Overall, large numbers of adults within the USA report some form of recent problematic alcohol use and/or drug use. However, many of these individuals never utilize formal additions treatment services. Current theories of behavior change highlight the potential importance of motivation as an important determinant of the decision to decrease or cease substance misuse. In order to better harness an individual’s intrinsic motivation, several strategies have been developed to increase motivation in a non-confrontational manner. Over the past three decades of study, research has generally supported the efficacy of these brief motivational interventions in their ability to help individuals reduce their substance use. Additionally, a growing body of research supports the utilization of these brief interventions outside standard addictions treatment settings.

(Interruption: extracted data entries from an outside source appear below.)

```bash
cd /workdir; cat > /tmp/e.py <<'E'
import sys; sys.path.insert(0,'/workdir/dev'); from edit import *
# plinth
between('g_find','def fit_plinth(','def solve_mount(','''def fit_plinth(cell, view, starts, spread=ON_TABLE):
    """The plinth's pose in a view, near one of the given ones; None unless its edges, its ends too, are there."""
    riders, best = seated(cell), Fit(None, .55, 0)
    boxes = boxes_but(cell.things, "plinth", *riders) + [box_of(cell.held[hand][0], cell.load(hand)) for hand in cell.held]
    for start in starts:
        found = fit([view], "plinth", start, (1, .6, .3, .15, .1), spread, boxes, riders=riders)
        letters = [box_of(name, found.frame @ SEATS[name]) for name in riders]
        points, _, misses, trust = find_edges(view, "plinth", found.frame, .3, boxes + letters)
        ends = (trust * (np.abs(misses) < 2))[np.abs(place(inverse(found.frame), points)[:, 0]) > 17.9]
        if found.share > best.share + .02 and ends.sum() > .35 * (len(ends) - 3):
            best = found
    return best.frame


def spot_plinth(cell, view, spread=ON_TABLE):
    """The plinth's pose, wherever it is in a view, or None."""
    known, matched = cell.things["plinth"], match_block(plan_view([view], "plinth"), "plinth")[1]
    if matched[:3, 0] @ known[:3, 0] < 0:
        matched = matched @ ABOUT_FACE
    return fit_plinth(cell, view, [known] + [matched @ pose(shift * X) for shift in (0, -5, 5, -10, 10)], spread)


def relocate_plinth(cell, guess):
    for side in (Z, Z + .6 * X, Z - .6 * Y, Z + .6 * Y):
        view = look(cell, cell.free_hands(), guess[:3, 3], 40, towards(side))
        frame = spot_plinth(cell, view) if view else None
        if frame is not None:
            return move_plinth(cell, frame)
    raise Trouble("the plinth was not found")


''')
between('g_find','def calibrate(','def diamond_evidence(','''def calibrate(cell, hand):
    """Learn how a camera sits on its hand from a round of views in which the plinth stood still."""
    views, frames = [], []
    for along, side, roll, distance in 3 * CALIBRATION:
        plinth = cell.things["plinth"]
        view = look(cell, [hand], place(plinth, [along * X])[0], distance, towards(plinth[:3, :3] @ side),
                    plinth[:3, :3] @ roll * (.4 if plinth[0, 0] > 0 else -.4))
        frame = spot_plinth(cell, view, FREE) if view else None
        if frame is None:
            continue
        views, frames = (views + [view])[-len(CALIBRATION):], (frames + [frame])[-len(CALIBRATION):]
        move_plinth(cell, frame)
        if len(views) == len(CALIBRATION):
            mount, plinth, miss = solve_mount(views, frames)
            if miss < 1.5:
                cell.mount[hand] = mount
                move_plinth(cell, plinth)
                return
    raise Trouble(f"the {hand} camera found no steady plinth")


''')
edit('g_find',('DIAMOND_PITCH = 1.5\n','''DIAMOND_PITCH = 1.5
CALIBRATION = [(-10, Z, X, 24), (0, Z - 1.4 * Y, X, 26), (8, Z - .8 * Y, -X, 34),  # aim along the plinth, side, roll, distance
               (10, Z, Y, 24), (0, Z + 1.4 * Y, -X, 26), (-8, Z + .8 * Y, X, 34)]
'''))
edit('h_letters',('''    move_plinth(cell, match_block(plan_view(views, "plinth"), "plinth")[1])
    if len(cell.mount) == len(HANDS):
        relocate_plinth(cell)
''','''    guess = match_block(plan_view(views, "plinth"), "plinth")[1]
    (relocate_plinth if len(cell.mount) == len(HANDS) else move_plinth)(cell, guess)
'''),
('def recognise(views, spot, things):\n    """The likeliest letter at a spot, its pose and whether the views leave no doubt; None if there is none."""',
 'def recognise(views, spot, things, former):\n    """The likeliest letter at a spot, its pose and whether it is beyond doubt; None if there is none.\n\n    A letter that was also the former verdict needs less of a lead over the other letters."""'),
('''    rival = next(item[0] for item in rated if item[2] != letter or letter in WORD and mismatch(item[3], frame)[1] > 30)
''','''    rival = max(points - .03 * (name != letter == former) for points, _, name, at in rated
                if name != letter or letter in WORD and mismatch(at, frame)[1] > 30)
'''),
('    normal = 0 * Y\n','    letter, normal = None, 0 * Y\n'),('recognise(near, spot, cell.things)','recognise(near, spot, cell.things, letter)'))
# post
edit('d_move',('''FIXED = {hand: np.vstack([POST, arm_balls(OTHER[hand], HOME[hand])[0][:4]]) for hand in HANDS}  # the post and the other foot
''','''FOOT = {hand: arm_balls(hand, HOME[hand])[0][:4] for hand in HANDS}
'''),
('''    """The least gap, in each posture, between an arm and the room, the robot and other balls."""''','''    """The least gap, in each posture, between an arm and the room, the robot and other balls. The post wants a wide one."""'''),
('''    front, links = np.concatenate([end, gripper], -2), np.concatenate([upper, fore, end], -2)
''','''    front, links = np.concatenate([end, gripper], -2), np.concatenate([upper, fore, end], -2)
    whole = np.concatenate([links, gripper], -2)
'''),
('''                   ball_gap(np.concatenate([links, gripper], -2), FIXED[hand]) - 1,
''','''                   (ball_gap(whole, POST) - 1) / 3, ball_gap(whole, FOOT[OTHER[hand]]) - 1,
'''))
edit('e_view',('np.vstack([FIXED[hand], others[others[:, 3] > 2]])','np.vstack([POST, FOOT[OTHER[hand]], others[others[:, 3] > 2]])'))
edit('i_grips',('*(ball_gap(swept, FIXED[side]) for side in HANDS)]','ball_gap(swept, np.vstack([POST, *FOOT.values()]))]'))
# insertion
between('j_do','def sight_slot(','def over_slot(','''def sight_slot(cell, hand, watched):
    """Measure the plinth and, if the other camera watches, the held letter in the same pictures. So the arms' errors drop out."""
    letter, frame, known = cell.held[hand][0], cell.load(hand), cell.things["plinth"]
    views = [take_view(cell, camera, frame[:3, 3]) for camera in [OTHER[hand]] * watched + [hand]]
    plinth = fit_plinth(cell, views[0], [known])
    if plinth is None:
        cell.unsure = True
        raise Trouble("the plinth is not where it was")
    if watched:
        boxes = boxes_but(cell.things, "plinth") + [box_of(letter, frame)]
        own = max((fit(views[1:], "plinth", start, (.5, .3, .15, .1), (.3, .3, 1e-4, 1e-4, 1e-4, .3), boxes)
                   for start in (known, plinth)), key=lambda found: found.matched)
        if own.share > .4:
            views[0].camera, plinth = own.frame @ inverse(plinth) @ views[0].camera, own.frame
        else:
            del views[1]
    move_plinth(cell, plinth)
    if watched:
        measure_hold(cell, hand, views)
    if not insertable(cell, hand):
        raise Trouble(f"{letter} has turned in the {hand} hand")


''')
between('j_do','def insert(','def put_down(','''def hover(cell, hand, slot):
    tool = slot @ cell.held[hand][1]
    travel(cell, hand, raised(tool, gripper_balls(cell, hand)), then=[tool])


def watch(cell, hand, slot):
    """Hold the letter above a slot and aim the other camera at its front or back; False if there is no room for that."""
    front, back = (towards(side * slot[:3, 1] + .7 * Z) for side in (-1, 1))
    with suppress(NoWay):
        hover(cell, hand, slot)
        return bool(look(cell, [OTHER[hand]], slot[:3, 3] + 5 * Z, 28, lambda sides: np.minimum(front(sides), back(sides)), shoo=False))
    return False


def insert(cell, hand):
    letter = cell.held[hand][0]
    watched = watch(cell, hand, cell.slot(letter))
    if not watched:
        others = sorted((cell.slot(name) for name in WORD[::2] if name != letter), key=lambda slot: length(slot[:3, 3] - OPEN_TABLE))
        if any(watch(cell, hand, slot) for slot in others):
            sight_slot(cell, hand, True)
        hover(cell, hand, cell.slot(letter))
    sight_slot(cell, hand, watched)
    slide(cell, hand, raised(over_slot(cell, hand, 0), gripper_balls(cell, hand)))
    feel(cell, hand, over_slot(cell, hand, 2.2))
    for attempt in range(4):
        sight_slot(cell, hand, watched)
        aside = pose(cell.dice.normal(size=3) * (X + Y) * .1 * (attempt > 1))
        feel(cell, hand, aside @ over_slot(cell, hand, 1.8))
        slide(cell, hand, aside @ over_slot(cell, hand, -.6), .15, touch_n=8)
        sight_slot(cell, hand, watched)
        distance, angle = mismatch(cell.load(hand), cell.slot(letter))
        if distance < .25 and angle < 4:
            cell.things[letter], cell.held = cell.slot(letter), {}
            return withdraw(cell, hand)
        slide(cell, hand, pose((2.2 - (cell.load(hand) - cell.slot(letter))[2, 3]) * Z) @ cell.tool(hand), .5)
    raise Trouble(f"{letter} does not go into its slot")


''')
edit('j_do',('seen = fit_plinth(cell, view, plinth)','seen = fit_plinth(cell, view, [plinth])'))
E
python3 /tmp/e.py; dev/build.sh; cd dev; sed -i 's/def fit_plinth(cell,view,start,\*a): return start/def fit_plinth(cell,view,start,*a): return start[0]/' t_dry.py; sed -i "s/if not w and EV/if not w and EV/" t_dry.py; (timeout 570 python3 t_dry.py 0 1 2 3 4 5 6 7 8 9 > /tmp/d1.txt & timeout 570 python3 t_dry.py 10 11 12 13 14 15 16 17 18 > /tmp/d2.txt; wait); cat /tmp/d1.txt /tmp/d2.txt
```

Broadening the settings in which these services are delivered as well as delivering interventions that are shorter and potentially more appealing than more-traditional addictions treatment services increases the likelihood that individuals with substance-related problems will receive the assistance that they need to reduce their use of alcohol or drugs. As brief motivational interventions are delivered in a broader array of treatment environments, it is important for social workers in all settings to become familiar with these strategies.